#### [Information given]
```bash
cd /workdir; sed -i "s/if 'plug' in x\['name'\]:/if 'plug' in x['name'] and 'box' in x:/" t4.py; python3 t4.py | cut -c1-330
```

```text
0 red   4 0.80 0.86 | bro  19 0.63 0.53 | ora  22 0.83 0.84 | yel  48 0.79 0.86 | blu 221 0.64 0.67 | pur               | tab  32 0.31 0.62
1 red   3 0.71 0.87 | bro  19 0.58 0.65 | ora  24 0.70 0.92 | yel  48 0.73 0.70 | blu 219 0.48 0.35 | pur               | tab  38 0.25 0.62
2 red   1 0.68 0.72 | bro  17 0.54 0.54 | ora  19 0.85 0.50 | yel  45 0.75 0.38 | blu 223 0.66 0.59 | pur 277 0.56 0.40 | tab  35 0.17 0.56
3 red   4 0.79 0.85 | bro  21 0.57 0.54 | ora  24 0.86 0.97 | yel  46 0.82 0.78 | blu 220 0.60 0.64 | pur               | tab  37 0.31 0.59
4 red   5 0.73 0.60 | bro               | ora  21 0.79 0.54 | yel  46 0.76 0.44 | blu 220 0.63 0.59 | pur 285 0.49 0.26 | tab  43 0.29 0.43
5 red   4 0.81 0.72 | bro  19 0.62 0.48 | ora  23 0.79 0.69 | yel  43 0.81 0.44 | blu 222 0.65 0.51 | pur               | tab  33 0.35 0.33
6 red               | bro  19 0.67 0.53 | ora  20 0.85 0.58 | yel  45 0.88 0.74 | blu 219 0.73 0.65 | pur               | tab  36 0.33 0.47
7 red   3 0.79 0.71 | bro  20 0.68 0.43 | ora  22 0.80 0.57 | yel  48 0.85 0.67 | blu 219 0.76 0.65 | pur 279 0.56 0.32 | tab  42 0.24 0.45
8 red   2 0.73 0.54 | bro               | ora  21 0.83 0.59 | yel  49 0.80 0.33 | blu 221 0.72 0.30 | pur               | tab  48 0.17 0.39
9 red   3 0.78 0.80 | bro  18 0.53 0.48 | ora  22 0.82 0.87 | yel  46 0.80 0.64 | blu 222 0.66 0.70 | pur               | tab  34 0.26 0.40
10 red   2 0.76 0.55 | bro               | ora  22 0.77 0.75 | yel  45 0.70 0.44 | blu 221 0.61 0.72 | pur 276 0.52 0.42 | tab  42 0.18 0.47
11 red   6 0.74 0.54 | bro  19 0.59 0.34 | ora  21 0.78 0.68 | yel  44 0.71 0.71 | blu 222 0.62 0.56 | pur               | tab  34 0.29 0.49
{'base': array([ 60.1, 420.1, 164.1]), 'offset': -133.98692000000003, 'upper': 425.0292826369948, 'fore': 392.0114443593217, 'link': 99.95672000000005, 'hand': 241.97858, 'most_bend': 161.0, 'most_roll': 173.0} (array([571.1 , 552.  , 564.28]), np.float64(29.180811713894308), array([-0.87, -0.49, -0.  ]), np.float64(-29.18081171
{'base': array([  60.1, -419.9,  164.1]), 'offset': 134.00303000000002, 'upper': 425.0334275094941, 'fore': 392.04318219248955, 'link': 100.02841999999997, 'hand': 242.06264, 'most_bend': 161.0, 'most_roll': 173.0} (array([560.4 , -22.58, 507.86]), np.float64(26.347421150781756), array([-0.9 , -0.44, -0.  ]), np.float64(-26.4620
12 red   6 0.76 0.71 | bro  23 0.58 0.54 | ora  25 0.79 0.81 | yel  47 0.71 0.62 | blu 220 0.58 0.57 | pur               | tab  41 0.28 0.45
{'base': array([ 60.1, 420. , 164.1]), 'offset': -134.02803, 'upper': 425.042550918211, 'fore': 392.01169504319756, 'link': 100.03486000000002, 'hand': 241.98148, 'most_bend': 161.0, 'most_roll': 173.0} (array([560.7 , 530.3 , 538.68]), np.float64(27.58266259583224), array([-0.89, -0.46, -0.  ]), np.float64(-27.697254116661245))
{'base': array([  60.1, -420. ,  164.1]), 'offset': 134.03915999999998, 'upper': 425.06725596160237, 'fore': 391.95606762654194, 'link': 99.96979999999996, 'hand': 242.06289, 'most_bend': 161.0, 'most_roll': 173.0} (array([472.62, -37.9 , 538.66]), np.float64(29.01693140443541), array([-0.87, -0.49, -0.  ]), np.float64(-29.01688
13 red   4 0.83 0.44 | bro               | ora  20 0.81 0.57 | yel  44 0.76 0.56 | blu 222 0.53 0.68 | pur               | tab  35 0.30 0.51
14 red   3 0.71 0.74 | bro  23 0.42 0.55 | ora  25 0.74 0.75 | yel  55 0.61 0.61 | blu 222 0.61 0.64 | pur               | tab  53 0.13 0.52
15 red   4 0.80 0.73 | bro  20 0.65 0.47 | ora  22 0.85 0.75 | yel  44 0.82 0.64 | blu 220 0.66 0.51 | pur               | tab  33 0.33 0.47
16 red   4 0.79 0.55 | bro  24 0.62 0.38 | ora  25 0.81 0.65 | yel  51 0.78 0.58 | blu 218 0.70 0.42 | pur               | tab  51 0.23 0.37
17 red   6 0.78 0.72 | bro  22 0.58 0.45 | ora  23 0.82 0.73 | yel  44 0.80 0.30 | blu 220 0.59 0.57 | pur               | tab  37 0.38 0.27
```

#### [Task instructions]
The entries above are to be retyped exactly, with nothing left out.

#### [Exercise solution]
```bash
cd /workdir; sed -i "s/if 'plug' in x\['name'\]:/if 'plug' in x['name'] and 'box' in x:/" t4.py; python3 t4.py | cut -c1-330
```

```text
0 red   4 0.80 0.86 | bro  19 0.63 0.53 | ora  22 0.83 0.84 | yel  48 0.79 0.86 | blu 221 0.64 0.67 | pur               | tab  32 0.31 0.62
1 red   3 0.71 0.87 | bro  19 0.58 0.65 | ora  24 0.70 0.92 | yel  48 0.73 0.70 | blu 219 0.48 0.35 | pur               | tab  38 0.25 0.62
2 red   1 0.68 0.72 | bro  17 0.54 0.54 | ora  19 0.85 0.50 | yel  45 0.75 0.38 | blu 223 0.66 0.59 | pur 277 0.56 0.40 | tab  35 0.17 0.56
3 red   4 0.79 0.85 | bro  21 0.57 0.54 | ora  24 0.86 0.97 | yel  46 0.82 0.78 | blu 220 0.60 0.64 | pur               | tab  37 0.31 0.59
4 red   5 0.73 0.60 | bro               | ora  21 0.79 0.54 | yel  46 0.76 0.44 | blu 220 0.63 0.59 | pur 285 0.49 0.26 | tab  43 0.29 0.43
5 red   4 0.81 0.72 | bro  19 0.62 0.48 | ora  23 0.79 0.69 | yel  43 0.81 0.44 | blu 222 0.65 0.51 | pur               | tab  33 0.35 0.33
6 red               | bro  19 0.67 0.53 | ora  20 0.85 0.58 | yel  45 0.88 0.74 | blu 219 0.73 0.65 | pur               | tab  36 0.33 0.47
7 red   3 0.79 0.71 | bro  20 0.68 0.43 | ora  22 0.80 0.57 | yel  48 0.85 0.67 | blu 219 0.76 0.65 | pur 279 0.56 0.32 | tab  42 0.24 0.45
8 red   2 0.73 0.54 | bro               | ora  21 0.83 0.59 | yel  49 0.80 0.33 | blu 221 0.72 0.30 | pur               | tab  48 0.17 0.39
9 red   3 0.78 0.80 | bro  18 0.53 0.48 | ora  22 0.82 0.87 | yel  46 0.80 0.64 | blu 222 0.66 0.70 | pur               | tab  34 0.26 0.40
10 red   2 0.76 0.55 | bro               | ora  22 0.77 0.75 | yel  45 0.70 0.44 | blu 221 0.61 0.72 | pur 276 0.52 0.42 | tab  42 0.18 0.47
11 red   6 0.74 0.54 | bro  19 0.59 0.34 | ora  21 0.78 0.68 | yel  44 0.71 0.71 | blu 222 0.62 0.56 | pur               | tab  34 0.29 0.49
{'base': array([ 60.1, 420.1, 164.1]), 'offset': -133.98692000000003, 'upper': 425.0292826369948, 'fore': 392.0114443593217, 'link': 99.95672000000005, 'hand': 241.97858, 'most_bend': 161.0, 'most_roll': 173.0} (array([571.1 , 552.  , 564.28]), np.float64(29.180811713894308), array([-0.87, -0.49, -0.  ]), np.float64(-29.18081171
{'base': array([  60.1, -419.9,  164.1]), 'offset': 134.00303000000002, 'upper': 425.0334275094941, 'fore': 392.04318219248955, 'link': 100.02841999999997, 'hand': 242.06264, 'most_bend': 161.0, 'most_roll': 173.0} (array([560.4 , -22.58, 507.86]), np.float64(26.347421150781756), array([-0.9 , -0.44, -0.  ]), np.float64(-26.4620
12 red   6 0.76 0.71 | bro  23 0.58 0.54 | ora  25 0.79 0.81 | yel  47 0.71 0.62 | blu 220 0.58 0.57 | pur               | tab  41 0.28 0.45
{'base': array([ 60.1, 420. , 164.1]), 'offset': -134.02803, 'upper': 425.042550918211, 'fore': 392.01169504319756, 'link': 100.03486000000002, 'hand': 241.98148, 'most_bend': 161.0, 'most_roll': 173.0} (array([560.7 , 530.3 , 538.68]), np.float64(27.58266259583224), array([-0.89, -0.46, -0.  ]), np.float64(-27.697254116661245))
{'base': array([  60.1, -420. ,  164.1]), 'offset': 134.03915999999998, 'upper': 425.06725596160237, 'fore': 391.95606762654194, 'link': 99.96979999999996, 'hand': 242.06289, 'most_bend': 161.0, 'most_roll': 173.0} (array([472.62, -37.9 , 538.66]), np.float64(29.01693140443541), array([-0.87, -0.49, -0.  ]), np.float64(-29.01688
13 red   4 0.83 0.44 | bro               | ora  20 0.81 0.57 | yel  44 0.76 0.56 | blu 222 0.53 0.68 | pur               | tab  35 0.30 0.51
14 red   3 0.71 0.74 | bro  23 0.42 0.55 | ora  25 0.74 0.75 | yel  55 0.61 0.61 | blu 222 0.61 0.64 | pur               | tab  53 0.13 0.52
15 red   4 0.80 0.73 | bro  20 0.65 0.47 | ora  22 0.85 0.75 | yel  44 0.82 0.64 | blu 220 0.66 0.51 | pur               | tab  33 0.33 0.47
16 red   4 0.79 0.55 | bro  24 0.62 0.38 | ora  25 0.81 0.65 | yel  51 0.78 0.58 | blu 218 0.70 0.42 | pur               | tab  51 0.23 0.37
17 red   6 0.78 0.72 | bro  22 0.58 0.45 | ora  23 0.82 0.73 | yel  44 0.80 0.30 | blu 220 0.59 0.57 | pur               | tab  37 0.38 0.27
```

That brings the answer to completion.